B.C. youngster builds hammock out of 900 plastic bags

“I’m going to enjoy it until it splits in half.”

An 11-year-old Cloverdale boy has taken a science project and made himself very comfy.

Peyton Slind created a hammock out of approximately 900 plastic bags.

“It’s surprisingly comfortable,” said Slind in an interview with Black Press.

“I’m going to enjoy it until it splits in half.”

Slind attends Don Christian Elementary and was assigned the task, along with his classmates, of building something out of completely recycled materials.

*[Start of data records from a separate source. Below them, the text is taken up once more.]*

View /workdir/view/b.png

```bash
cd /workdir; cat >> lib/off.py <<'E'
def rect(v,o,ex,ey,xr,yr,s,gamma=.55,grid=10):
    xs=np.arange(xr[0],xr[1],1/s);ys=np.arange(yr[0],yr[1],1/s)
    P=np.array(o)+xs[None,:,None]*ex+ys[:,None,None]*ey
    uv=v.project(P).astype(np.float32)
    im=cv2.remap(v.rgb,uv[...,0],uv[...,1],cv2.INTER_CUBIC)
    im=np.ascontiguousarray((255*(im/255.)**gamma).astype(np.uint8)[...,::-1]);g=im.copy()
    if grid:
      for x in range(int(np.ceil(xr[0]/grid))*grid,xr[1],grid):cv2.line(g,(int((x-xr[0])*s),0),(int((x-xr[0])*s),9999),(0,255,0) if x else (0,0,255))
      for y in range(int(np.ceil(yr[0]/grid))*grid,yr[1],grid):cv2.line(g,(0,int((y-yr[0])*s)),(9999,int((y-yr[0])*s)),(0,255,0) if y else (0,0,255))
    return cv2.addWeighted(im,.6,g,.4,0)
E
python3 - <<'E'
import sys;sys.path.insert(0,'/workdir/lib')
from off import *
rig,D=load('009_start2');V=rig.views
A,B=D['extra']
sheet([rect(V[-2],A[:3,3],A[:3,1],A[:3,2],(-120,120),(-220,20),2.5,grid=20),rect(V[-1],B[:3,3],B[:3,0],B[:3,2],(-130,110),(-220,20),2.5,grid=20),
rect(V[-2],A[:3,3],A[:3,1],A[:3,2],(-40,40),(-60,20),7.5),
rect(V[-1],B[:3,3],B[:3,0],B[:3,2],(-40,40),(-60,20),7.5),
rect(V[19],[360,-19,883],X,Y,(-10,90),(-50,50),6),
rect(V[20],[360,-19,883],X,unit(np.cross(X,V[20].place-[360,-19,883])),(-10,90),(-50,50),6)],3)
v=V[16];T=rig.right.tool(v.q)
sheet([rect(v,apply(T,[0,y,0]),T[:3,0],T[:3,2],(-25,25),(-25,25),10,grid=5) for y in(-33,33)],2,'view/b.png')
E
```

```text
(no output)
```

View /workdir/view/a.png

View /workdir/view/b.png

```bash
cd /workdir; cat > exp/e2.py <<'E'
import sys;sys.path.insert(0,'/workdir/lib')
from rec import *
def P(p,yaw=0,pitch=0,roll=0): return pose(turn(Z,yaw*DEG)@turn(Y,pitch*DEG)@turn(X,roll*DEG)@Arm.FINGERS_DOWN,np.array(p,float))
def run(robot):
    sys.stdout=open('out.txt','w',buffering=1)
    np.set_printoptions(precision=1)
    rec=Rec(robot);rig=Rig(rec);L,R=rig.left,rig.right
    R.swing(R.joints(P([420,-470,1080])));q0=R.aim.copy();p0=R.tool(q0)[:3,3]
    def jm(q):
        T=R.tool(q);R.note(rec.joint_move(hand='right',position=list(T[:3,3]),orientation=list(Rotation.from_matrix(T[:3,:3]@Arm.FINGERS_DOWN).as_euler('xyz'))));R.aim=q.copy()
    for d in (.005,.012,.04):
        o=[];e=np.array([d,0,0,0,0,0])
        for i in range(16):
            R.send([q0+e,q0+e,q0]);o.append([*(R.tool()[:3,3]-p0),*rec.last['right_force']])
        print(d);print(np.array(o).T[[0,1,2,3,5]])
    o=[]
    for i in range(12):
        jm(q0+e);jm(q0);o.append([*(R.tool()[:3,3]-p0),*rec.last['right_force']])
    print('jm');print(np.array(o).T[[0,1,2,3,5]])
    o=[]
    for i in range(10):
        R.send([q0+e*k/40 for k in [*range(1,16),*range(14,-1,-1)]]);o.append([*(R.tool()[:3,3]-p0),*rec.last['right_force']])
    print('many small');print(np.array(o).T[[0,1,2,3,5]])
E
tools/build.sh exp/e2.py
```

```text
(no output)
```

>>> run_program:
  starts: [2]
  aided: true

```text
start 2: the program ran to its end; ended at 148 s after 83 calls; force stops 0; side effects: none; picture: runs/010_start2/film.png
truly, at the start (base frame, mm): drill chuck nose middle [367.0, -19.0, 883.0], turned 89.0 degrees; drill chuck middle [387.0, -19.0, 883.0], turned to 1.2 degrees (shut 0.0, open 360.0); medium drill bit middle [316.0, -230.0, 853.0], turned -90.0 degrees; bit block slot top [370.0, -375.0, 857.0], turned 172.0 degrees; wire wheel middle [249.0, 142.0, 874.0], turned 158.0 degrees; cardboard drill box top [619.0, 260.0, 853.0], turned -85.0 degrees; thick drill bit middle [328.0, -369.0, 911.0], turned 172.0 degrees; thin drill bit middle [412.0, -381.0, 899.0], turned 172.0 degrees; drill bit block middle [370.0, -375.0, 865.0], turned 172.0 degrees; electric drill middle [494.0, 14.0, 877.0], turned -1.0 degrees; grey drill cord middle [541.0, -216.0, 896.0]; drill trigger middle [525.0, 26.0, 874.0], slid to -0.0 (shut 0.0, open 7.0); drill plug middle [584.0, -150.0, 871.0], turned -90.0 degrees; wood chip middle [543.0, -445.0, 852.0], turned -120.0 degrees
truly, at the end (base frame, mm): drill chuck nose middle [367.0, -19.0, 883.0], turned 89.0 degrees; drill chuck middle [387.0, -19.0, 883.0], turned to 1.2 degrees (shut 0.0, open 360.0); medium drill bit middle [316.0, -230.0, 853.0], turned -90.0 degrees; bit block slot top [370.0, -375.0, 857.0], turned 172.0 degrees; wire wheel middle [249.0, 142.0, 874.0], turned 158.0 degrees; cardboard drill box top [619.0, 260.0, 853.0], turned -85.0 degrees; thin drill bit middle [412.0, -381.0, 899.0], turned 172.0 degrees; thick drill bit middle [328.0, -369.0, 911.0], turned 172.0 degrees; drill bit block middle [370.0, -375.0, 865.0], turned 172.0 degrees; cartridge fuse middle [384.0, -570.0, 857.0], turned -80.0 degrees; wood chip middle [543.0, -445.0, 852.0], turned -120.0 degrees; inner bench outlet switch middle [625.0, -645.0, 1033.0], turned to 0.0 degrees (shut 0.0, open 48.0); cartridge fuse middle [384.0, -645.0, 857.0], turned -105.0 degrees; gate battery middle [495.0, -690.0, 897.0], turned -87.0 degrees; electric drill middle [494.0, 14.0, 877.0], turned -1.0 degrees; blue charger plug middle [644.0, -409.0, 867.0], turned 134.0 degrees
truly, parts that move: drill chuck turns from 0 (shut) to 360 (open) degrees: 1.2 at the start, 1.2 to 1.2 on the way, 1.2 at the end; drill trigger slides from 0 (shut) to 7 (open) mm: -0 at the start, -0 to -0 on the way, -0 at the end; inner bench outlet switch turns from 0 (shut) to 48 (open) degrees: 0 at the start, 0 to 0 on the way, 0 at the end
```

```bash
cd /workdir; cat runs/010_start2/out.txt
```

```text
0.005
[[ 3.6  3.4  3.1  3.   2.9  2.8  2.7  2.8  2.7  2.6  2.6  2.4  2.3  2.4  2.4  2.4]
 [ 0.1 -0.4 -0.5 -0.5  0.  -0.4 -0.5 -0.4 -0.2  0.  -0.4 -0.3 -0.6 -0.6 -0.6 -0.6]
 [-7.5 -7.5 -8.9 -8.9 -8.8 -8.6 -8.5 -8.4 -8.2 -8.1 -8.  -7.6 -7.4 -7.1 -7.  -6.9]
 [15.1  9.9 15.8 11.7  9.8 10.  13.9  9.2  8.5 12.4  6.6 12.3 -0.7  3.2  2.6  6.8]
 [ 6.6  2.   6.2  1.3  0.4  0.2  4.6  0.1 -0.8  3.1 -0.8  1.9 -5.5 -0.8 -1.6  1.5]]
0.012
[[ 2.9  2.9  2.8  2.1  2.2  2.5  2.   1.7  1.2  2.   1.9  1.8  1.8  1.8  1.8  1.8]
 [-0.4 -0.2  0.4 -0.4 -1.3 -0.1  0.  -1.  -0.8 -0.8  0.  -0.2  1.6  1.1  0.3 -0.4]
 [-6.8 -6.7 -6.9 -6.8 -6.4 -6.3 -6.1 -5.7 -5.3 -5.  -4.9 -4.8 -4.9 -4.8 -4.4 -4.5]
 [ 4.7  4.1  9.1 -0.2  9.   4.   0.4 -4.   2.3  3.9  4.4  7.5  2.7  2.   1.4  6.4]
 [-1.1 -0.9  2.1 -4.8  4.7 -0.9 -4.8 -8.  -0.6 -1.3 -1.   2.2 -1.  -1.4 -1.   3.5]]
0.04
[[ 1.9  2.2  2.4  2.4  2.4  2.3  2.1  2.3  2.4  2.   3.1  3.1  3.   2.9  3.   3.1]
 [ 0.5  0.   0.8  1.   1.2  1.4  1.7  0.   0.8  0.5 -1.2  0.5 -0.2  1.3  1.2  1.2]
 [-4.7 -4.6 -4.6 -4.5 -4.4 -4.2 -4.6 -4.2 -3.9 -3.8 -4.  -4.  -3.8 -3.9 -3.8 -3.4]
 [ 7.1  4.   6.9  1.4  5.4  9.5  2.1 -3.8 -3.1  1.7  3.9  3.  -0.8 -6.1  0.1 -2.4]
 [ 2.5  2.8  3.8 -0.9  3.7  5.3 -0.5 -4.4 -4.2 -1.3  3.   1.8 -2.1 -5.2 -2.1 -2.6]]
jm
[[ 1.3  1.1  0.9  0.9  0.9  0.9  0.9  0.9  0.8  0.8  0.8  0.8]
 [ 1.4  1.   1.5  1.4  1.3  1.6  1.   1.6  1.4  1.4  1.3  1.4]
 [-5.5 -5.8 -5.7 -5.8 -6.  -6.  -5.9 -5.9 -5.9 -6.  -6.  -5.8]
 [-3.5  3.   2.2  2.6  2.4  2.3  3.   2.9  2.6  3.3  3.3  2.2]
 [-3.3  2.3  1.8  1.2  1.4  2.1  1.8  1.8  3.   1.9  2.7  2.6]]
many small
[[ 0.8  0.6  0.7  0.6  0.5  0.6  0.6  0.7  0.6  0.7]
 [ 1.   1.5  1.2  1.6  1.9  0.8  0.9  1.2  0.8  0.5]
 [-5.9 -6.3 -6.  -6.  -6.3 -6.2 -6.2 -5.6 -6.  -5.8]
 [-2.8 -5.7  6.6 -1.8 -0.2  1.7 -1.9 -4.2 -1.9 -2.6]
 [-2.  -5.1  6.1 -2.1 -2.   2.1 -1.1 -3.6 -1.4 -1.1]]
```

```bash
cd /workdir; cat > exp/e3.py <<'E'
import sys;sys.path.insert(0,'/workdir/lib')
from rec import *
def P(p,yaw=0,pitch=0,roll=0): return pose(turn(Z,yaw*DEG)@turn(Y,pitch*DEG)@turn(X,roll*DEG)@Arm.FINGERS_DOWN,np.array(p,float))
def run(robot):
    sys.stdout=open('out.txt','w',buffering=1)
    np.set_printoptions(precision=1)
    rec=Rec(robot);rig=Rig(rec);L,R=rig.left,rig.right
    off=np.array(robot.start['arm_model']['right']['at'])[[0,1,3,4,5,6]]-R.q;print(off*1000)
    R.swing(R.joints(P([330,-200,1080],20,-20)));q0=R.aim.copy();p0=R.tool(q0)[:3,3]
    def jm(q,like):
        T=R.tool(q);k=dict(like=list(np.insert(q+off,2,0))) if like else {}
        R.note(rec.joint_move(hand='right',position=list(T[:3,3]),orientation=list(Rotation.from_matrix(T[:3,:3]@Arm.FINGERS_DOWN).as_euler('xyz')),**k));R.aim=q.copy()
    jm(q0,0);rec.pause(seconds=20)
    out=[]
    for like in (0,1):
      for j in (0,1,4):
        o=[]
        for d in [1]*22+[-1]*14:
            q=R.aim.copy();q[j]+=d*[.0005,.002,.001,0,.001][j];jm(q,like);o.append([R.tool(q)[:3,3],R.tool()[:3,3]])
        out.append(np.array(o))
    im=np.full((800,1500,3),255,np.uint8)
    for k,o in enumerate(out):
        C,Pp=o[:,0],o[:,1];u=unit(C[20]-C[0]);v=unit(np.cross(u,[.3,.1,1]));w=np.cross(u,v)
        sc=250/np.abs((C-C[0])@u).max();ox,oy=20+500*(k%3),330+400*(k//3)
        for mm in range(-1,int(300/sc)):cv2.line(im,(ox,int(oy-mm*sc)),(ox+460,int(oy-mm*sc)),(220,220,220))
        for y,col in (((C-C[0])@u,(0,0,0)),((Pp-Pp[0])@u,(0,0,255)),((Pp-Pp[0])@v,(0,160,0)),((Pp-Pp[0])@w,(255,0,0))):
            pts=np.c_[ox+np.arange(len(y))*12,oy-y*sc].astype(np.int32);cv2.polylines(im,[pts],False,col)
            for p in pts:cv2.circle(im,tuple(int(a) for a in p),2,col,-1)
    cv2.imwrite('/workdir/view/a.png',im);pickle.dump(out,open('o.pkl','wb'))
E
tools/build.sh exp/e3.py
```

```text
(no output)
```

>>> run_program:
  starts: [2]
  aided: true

“We were pretty much given the idea that we couldn’t use anything bought. It all had to be junk from the recycling bin, garbage and scrappy things.”

After watching a couple of YouTube videos with his parents Jared and Kimberley, Peyton set about building a loom using discarded lumber and a deconstructed wine rack.

He then wove the bags into a mat about five feet long, doing most of the work at the family’s Tulameen cabin, and collecting bags from friends and neighbours who responded to Facebook posts.

“People like the idea of recycled material products. It’s really cool that we can use plastic bags as a material…and not have them going into the landfill and rotting.”

The project took about three weeks to complete, and it has yet to be graded.

Peyton said his teacher “just wanted us to learn that junk could be used for something and I think he wanted us to learn to recycle and persevere.”

While Peyton looks forward to relaxing in his hammock over the summer, he has big plans for the future and won’t be spending all of his time swaying in the shade.

“I want to be a air space engineer that runs rocket companies. I want to start as a fighter pilot. Next year, I can go to air cadets and work my way up from there. I am very ambitious.”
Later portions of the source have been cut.